Why persist () are lazily evaluated in Spark

2020-02-09 09:31发布

问题:

I understood the point that in Scala there are 2 types of operations

  1. Transformations
  2. Actions

Transformations like map(), filter() are evaluated lazily. So, that optimization can be done on Action execution. For example if I execute action first() then Spark will optimize to read only first line.

But why persist() operation is evaluated lazily. Because either ways I go, eagerly or lazily, it is going to persist entire RDD as per Storage level.

Can you please detail me why persist() is transformation instead of action.

回答1:

For starters eager persistence would pollute a whole pipeline. cache or persist only expresses intention. It doesn't mean we'll ever get to the point when RDD is materialized and can be actually cached. Moreover there are contexts where data is cached automatically.

Because either ways I go, eagerly or lazily, it is going to persist entire RDD as per Storage level.

It is not exactly true. Thing is, persist is not persistent. As it is clearly stated in the documentation for MEMORY_ONLY persistence level:

If the RDD does not fit in memory, some partitions will not be cached and will be recomputed on the fly each time they're needed.

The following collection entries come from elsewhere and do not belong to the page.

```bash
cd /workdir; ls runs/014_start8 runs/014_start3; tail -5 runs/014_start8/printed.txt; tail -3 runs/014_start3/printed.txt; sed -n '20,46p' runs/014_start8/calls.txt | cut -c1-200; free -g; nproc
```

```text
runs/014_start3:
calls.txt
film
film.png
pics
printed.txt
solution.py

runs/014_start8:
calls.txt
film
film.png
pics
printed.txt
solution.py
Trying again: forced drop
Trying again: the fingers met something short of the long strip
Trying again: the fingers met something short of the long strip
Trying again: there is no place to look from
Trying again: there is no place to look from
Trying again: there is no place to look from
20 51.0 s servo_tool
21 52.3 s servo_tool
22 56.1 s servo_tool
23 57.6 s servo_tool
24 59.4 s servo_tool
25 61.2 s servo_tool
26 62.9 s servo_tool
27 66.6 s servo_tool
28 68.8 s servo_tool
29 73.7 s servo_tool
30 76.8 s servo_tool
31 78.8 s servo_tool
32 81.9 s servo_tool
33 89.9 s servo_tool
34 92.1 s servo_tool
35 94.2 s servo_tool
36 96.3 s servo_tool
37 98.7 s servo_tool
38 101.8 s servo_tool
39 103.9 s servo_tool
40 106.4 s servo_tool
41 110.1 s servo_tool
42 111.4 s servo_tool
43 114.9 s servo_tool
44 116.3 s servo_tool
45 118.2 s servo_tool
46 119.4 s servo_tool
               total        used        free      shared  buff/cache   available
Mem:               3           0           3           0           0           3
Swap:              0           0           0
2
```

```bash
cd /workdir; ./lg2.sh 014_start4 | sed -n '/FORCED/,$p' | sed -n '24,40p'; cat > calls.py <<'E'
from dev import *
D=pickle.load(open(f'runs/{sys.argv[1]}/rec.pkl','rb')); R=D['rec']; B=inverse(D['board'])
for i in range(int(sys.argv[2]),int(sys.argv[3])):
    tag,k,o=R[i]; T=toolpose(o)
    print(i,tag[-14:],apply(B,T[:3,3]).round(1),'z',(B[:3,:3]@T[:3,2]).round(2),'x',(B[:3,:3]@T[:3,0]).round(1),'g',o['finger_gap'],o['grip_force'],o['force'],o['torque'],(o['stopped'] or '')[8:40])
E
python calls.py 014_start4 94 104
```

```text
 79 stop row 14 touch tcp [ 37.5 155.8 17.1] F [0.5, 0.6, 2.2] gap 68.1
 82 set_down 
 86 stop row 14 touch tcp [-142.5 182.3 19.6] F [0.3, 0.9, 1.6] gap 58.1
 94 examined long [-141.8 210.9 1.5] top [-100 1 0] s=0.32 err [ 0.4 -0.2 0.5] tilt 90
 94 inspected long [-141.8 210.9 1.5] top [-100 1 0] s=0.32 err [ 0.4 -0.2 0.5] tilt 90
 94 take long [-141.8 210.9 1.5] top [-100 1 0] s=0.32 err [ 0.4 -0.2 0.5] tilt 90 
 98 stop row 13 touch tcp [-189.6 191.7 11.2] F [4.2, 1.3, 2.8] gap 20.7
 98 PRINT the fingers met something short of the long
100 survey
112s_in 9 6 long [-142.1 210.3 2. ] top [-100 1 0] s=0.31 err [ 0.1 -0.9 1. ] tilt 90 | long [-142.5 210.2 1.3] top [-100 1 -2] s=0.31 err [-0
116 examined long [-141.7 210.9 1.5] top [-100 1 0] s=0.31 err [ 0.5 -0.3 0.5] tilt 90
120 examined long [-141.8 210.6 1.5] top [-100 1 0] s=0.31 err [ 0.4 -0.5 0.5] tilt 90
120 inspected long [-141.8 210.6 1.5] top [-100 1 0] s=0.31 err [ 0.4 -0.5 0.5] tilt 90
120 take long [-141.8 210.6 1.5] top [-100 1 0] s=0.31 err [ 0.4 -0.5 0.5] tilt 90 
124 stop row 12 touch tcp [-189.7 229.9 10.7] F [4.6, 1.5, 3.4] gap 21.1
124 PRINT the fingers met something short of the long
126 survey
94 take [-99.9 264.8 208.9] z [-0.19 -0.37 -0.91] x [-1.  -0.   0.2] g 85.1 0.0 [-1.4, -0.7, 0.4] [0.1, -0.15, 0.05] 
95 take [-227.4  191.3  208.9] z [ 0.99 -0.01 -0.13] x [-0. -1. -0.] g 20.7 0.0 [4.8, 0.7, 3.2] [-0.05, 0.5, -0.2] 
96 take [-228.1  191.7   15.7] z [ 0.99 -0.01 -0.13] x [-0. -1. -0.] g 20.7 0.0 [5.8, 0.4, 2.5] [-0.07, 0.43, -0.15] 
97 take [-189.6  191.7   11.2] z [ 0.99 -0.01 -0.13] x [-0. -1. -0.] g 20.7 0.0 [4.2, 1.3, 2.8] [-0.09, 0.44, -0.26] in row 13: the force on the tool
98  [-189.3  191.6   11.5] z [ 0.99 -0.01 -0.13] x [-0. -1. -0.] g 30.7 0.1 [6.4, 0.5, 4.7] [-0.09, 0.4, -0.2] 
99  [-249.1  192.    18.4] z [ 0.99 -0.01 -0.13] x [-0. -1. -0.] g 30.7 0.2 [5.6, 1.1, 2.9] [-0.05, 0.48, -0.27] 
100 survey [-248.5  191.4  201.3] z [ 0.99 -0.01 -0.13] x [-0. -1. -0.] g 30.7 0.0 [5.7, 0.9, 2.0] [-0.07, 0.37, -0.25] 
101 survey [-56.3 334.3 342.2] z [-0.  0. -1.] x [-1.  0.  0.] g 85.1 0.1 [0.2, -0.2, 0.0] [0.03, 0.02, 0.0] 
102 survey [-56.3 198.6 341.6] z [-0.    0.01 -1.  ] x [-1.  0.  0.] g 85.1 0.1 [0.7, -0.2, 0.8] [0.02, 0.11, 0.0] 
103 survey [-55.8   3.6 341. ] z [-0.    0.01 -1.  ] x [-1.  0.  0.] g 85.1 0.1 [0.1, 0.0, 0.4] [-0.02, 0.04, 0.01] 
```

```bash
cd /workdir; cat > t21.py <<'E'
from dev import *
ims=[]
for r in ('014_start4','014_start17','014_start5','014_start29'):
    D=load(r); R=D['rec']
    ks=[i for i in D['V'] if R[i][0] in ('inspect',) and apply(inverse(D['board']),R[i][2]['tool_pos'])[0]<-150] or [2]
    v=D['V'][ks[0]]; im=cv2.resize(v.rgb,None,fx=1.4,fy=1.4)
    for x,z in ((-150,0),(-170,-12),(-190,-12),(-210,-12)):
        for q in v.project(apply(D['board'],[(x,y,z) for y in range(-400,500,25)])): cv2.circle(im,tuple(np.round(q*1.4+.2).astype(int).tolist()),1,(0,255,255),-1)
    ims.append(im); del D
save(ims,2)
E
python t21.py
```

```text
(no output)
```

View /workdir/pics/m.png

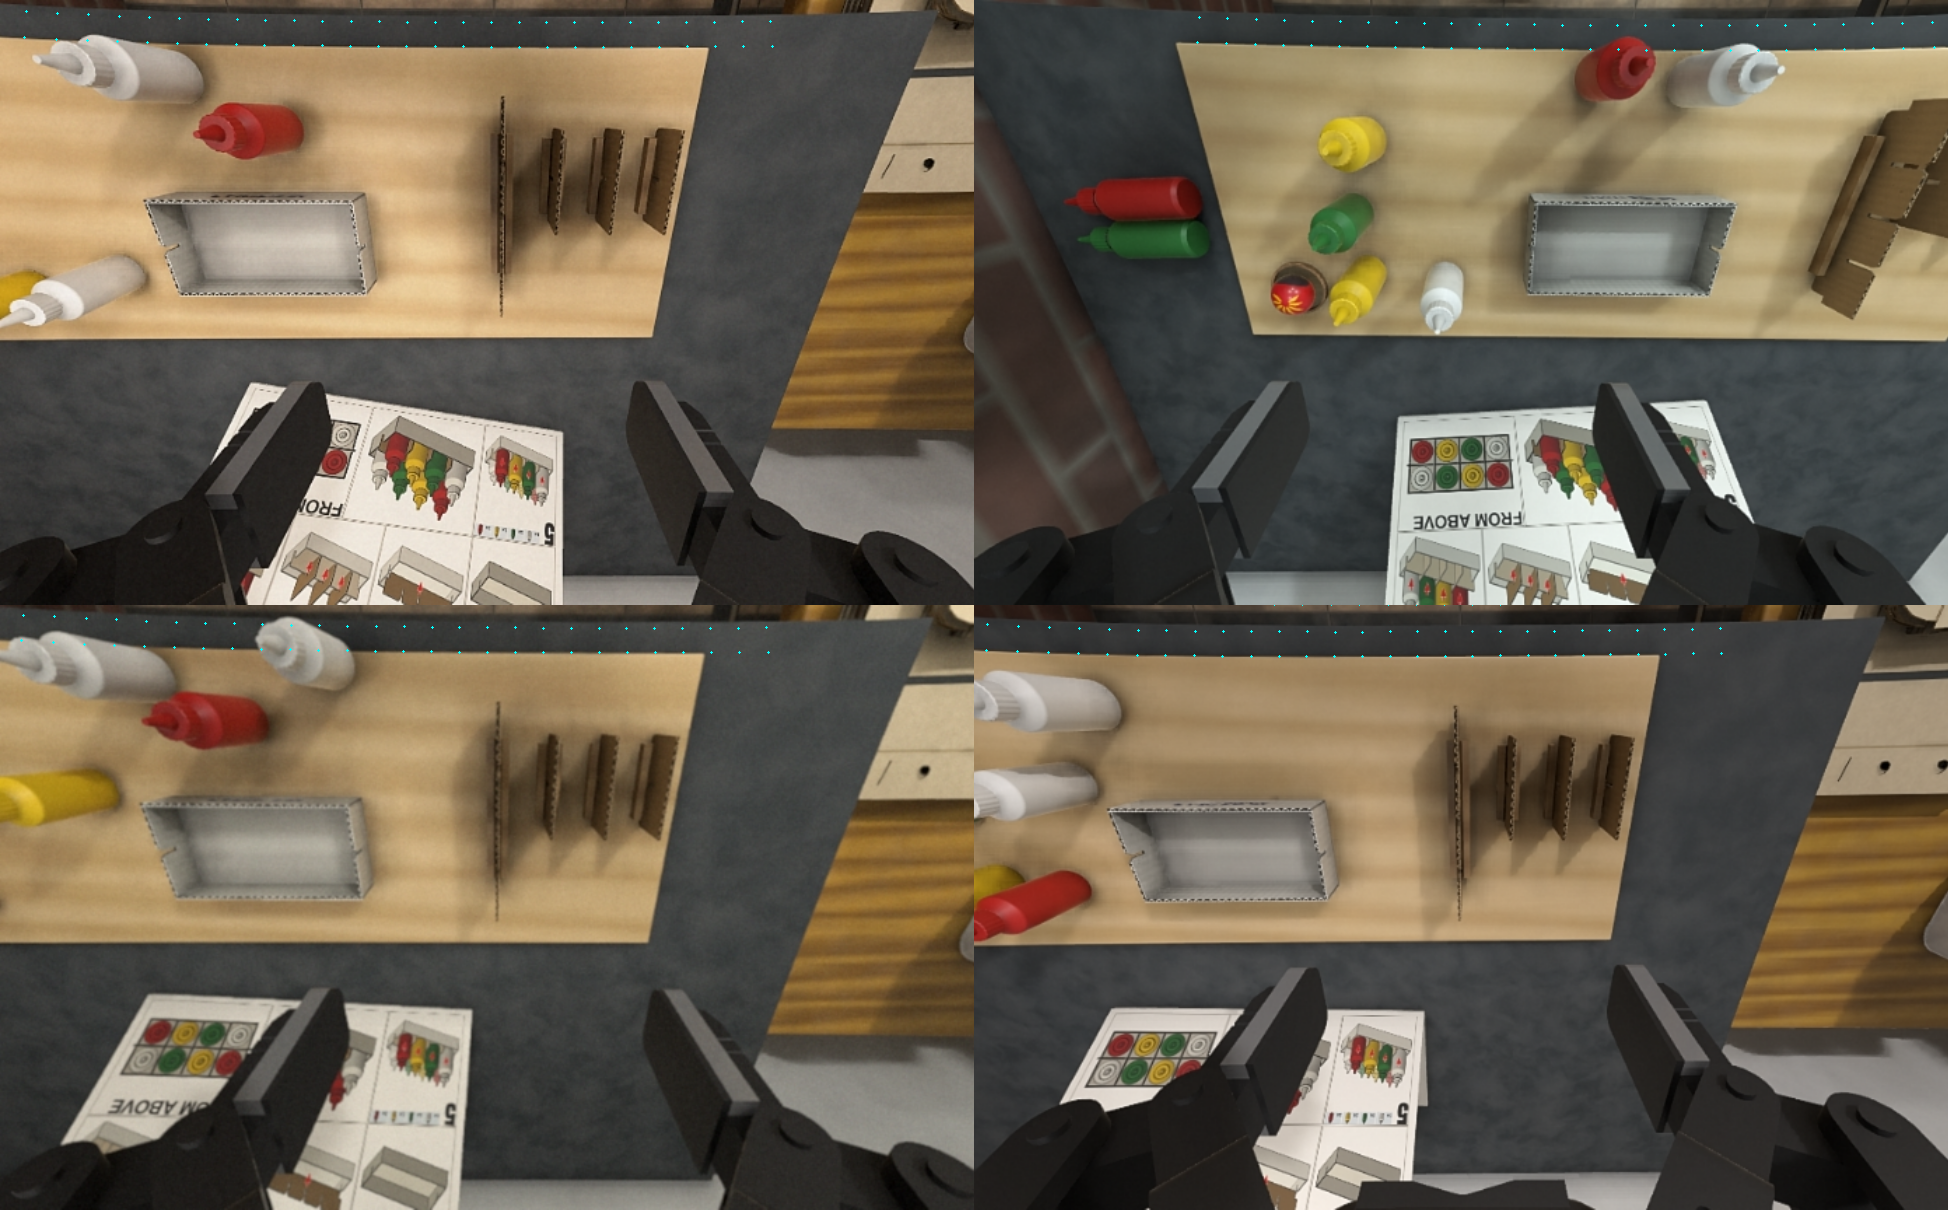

With MEMORY_AND_DISK remaining data is stored to the disk but still can be evicted if there is not enough memory for subsequent caching. What is even more important:

Spark automatically monitors cache usage on each node and drops out old data partitions in a least-recently-used (LRU) fashion.

You can also argue that cache / persist is semantically different from Spark actions which are executed for specific IO side-effects. cache is more a hint for a Spark engine that we may want to reuse this piece of code later.



回答2:

If you have some data that you might or might not use, making persist() eager would be inefficient. A normal Spark transformation corresponds to a def in Scala. A persist turns it into a lazy val.



回答3:

persist is confusing name as it does not persist beyond your context lifetime.

persist is the same as cache. Data is cached the first time it is computed so that if you use your RDD in another computation , the results are not recalculated.